А комиссар тем временем подал маузер красноармейцу в нательной рубахе, подпоясанной ремнем с подсумком. Тот механически протянул руку, чтобы взять маузер, но тут же отдернул ее, попятился, вжимаясь спиной в плотную человеческую массу. А стоящий рядом с ним веснушчатый боец спрятал руки за спину. Строй замер, затаил дыхание. Люди почему-то отворачивались либо опускали головы, чтобы не смотреть на черный маузер в руке комиссара.
– Добровольцы есть? – спросил Шиловский, оглядывая строй.
Красноармейцы молчали. Слышно было, как бормочет дезертир у обрыва – наверное, молился…
– Вы же сами вынесли приговор! – подбодрил комиссар. – А привести в исполнение некому? Разве мало погибло ваших товарищей из-за предателей и измены?
– Дезертира бы пожалеть надо, – несмело откликнулся кто-то из гущи строя. – Эдак-то и своих перехлешшем…
– А он пожалел вас, когда бежал? – застрожился Шиловский.
– Дак не стерпел, верно, – послышалось с правого фланга. – Не каждый таку войну стерпит. Пожалеть бы…
– Пожалеть?! – вдруг заорал и заколобродил в строю, вырываясь вперед, большерукий красноармеец. – А нас кто пожалеет?! Нам снова на смерть, а он, хитрозадый, в кусты?! – Выпутавшись из строя, большерукий обернулся к прапорщику и башкиру, потряс кулаками. – К стенке! Обоих!
Комиссар удовлетворенно хмыкнул и протянул ему маузер, но большерукий в ярости не видел его.
– Мы ж так революцию разбазарим! Добренькие, что ли?! Они на чужом горбу в рай! – вновь потряс кулаками в сторону дезертира и прапорщика. – А мы – на алтарь свободы ляжем?! – Он дернулся к комиссару, протянул руку: – Дай! Мне дай! – выхватил у него маузер. – Я им покажу, как бегать! Счас хлебнете кровушки, гады! – Через секунду он был уже возле прапорщика. Рывком поставил его на колени, приказал звенящим голосом: – Сымай гимнастерку!
Прапорщик, глядя снизу вверх, потянул подол гимнастерки; башкир глядел на них со спокойной ненавистью.
Едва гимнастерка покрыла голову, палач-доброволец выстрелил в затылок, крикнул дезертиру:
– А ты, басурман?!
Тот сам встал на колени, согнул мощную шею. После выстрела пустая горячая гильза ударила в ствол сосны, отскочила к Андрею и царапнула ему щеку. Он зажал ранку ладонью, сглотнул воздух сухим горлом.

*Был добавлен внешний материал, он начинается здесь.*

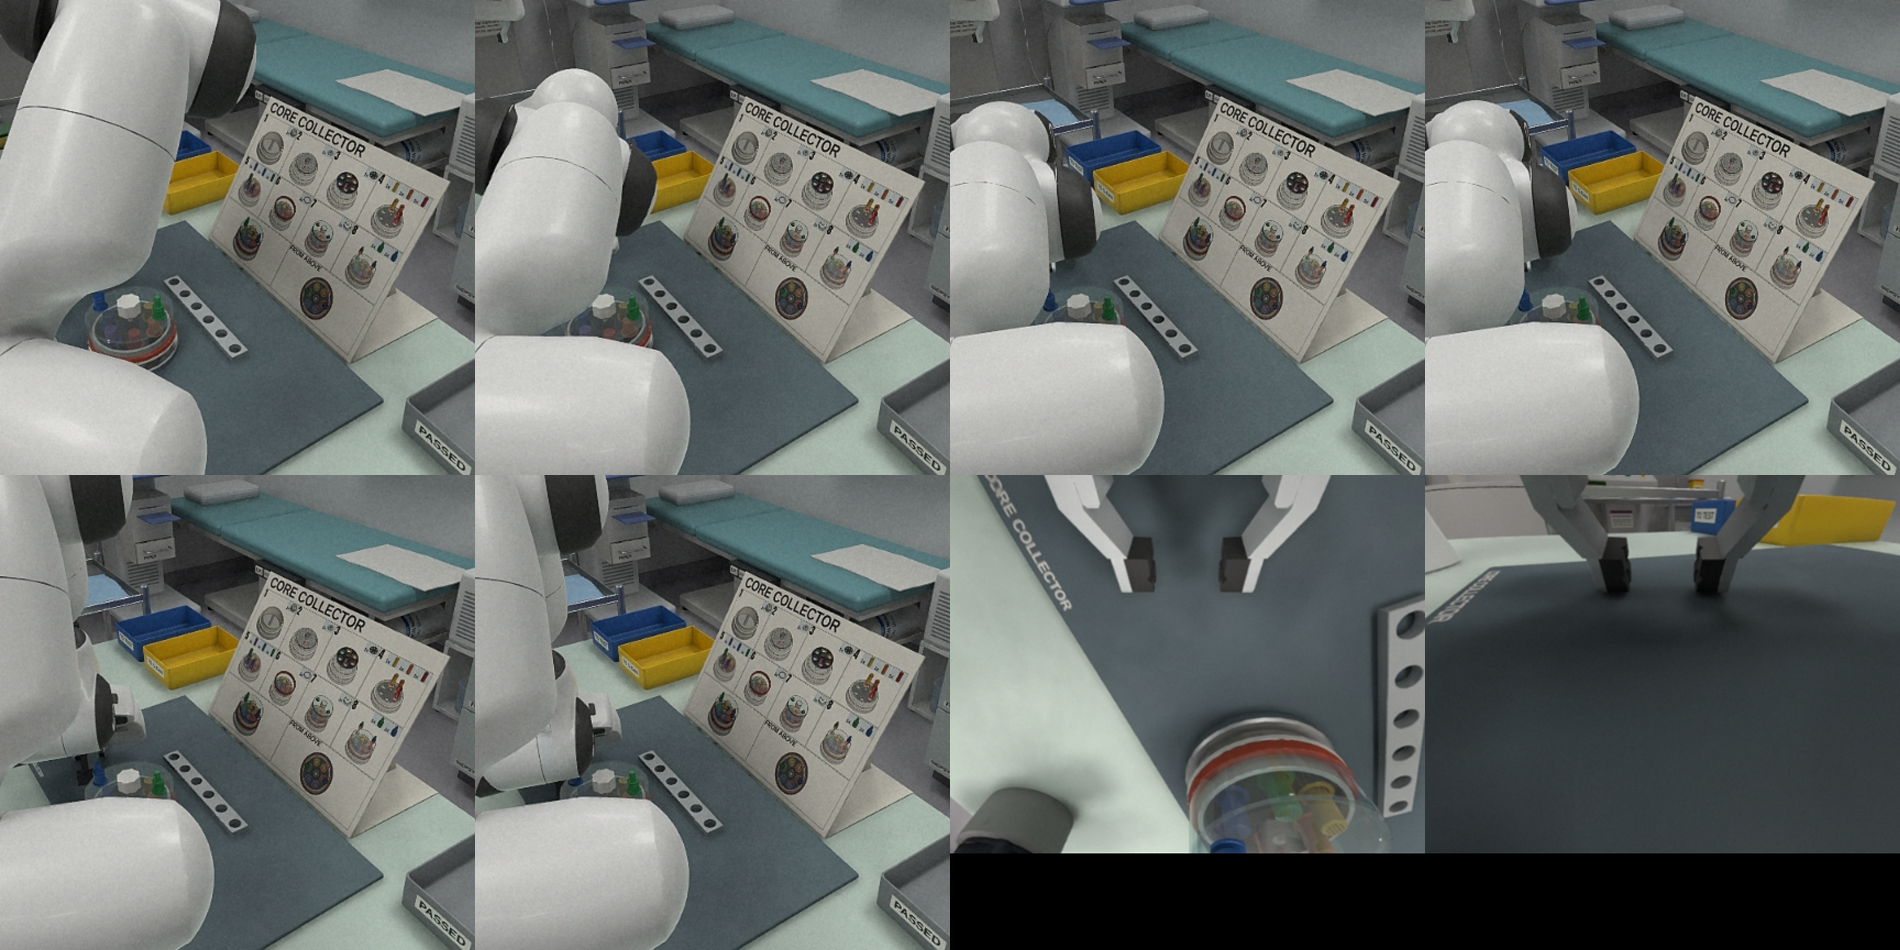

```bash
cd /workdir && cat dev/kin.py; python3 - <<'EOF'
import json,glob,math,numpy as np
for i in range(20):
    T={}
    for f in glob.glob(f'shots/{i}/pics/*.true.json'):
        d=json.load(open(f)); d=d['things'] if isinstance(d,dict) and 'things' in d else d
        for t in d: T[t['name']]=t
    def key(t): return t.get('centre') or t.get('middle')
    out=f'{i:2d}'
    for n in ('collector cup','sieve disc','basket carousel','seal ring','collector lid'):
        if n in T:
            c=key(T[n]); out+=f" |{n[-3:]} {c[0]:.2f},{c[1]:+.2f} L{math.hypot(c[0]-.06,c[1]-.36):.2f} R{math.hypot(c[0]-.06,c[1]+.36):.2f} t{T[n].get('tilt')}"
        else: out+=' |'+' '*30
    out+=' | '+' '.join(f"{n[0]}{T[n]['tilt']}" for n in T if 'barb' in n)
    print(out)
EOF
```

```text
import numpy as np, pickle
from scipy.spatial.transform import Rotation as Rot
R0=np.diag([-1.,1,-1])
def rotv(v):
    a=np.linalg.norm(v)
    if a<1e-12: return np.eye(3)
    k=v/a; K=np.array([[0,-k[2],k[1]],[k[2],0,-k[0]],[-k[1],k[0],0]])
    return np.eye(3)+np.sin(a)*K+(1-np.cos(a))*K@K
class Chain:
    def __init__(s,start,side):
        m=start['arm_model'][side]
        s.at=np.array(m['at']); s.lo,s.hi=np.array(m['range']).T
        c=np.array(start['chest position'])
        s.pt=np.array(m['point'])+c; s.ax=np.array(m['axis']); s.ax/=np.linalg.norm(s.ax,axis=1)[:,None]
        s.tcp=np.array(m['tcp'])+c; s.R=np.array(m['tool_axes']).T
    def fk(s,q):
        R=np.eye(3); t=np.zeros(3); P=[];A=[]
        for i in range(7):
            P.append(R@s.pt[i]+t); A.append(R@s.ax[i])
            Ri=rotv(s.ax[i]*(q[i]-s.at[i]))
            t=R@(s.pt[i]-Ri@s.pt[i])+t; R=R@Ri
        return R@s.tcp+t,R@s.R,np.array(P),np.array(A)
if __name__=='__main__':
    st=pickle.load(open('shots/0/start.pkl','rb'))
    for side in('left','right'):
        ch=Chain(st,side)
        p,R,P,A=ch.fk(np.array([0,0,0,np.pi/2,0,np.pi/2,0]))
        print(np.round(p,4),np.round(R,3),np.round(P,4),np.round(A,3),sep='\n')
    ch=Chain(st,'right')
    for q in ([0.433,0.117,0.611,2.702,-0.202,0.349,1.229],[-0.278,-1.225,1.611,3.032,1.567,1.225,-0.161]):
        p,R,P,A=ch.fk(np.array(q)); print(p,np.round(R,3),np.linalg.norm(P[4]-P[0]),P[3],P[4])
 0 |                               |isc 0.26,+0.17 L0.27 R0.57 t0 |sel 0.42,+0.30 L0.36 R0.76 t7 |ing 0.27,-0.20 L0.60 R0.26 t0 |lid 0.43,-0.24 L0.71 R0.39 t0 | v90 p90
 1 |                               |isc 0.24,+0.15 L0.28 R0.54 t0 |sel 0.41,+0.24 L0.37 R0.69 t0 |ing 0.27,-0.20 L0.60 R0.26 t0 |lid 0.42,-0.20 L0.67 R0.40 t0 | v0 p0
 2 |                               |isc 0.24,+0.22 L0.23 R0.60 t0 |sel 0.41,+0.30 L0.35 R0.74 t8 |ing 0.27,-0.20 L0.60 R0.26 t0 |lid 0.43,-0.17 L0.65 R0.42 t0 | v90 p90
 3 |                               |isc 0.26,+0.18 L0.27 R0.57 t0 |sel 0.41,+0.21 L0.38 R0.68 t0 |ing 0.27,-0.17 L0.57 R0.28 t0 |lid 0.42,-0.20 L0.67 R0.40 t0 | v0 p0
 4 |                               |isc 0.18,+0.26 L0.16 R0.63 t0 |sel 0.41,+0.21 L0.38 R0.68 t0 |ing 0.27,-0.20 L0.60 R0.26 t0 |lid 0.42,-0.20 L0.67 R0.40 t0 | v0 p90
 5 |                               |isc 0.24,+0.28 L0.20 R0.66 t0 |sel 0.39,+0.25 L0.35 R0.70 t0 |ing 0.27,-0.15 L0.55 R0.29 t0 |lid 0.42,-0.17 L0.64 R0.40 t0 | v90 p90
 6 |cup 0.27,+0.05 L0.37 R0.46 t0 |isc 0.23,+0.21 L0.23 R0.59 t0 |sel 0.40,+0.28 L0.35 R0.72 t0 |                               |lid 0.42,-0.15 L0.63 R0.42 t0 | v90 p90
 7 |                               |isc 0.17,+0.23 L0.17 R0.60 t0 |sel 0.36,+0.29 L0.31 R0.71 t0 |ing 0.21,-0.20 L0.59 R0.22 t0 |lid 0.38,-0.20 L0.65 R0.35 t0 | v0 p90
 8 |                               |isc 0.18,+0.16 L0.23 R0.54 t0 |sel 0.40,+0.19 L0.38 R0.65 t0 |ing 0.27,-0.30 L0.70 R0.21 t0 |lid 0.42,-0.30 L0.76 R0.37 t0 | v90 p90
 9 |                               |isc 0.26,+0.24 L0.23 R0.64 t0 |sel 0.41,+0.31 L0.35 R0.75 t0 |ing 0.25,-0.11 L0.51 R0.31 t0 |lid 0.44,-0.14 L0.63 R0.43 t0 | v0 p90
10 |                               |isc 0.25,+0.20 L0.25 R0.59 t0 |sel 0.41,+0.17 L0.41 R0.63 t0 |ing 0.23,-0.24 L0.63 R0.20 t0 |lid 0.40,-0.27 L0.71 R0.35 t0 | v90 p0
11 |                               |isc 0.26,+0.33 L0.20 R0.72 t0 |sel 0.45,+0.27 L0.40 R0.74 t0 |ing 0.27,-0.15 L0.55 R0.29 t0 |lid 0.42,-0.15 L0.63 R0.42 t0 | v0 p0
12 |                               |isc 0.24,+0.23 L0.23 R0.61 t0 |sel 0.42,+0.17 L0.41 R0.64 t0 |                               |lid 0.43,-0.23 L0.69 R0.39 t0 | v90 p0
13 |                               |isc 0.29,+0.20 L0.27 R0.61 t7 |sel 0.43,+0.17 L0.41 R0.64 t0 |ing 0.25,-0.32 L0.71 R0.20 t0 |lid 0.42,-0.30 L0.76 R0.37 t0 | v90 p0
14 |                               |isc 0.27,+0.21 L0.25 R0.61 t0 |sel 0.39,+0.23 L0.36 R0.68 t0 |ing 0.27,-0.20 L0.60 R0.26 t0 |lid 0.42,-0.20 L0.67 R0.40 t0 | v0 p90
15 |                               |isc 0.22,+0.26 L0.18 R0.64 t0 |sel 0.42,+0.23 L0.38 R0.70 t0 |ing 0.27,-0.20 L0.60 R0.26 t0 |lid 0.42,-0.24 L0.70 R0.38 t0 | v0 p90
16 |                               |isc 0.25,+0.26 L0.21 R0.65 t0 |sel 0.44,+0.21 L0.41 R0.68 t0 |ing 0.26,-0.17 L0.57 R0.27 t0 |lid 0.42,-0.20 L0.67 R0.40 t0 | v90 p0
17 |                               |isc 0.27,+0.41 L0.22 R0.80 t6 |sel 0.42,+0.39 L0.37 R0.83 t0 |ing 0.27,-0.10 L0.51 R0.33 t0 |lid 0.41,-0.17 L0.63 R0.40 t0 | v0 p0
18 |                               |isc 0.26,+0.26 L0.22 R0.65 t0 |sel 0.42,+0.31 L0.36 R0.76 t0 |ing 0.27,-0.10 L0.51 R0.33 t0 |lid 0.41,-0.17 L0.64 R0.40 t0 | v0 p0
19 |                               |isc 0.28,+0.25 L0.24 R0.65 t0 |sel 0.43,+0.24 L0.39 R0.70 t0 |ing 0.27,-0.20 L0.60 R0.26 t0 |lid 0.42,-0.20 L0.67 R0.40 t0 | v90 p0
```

А Шиловский торопливо отобрал, вырвал маузер у добровольца – тот, сверкая глазами, выискивал кого-то в толпе и опасно водил стволом.
Строй молчал. Люди дугой стояли на склоне берегового уступа и напоминали хор, выстроенный на сцене. Но Андрей не мог поймать ни одного взгляда из-под опущенных век. Лишь красноармеец, что крадучись ел пшеницу, бестолково и плутовато озирался по сторонам.
– Убрать! – приказал Шиловский, пряча маузер, и кивнул на трупы.
Палач стащил расстрелянных к обрыву и спустил вниз. Два пыльных шлейфа потянулись к воде; потек, побежал зыбкий песок…
– По-олк! Смирно! – крикнул тут Андрей и сразу замолчал, чувствуя, что не сможет говорить громко. – Слушай приказ, – продолжил уже тише. – Будем прорываться за железную дорогу ночью. В степь уходить нельзя, там гибель. До ночи надо уйти подальше от города, туда, где чехи нас не ждут…
Где-то в середине строя, в его плотном чреве, возникло крутое шевеление, и из первой шеренги вывернулся босой красноармеец без винтовки.
– Опять на пулеметы?! – заорал он. – На пулеметы нас?! Уж лучше стреляйте! Стреляйте! – рванул гимнастерку на груди. – Всех положить хотите?! – Белые от бешенства глаза его лезли из орбит, перекошенное лицо побледнело и заострился нос.
– В строй! – прохрипел Березин и, схватив паникера за грудки, вдавил его в гущу людей. Перевел дух, оглядел красноармейцев, сказал тихо: – Это война. Такая уж она… беспощадная!..
Поймал взгляд того, что ел пшеницу: взгляд этот трепетал, словно огонек свечи на ветру. Заметил чью-то руку, осеняющую себя крестом.
– А знаем! Знаем, ваше благородие! – раздался густой и сильный голос в строю. – У тебя сестру в залог взяли! Она за «чугункой»! Вот ты и гонишь нас под пулеметы!
– По нашим спинам хочешь через «железку» прорваться? – подхватил другой. – Нет, господа! Не выйдет! В степь пойдем! В степь! У нас тоже сестры есть! И братья! И дети!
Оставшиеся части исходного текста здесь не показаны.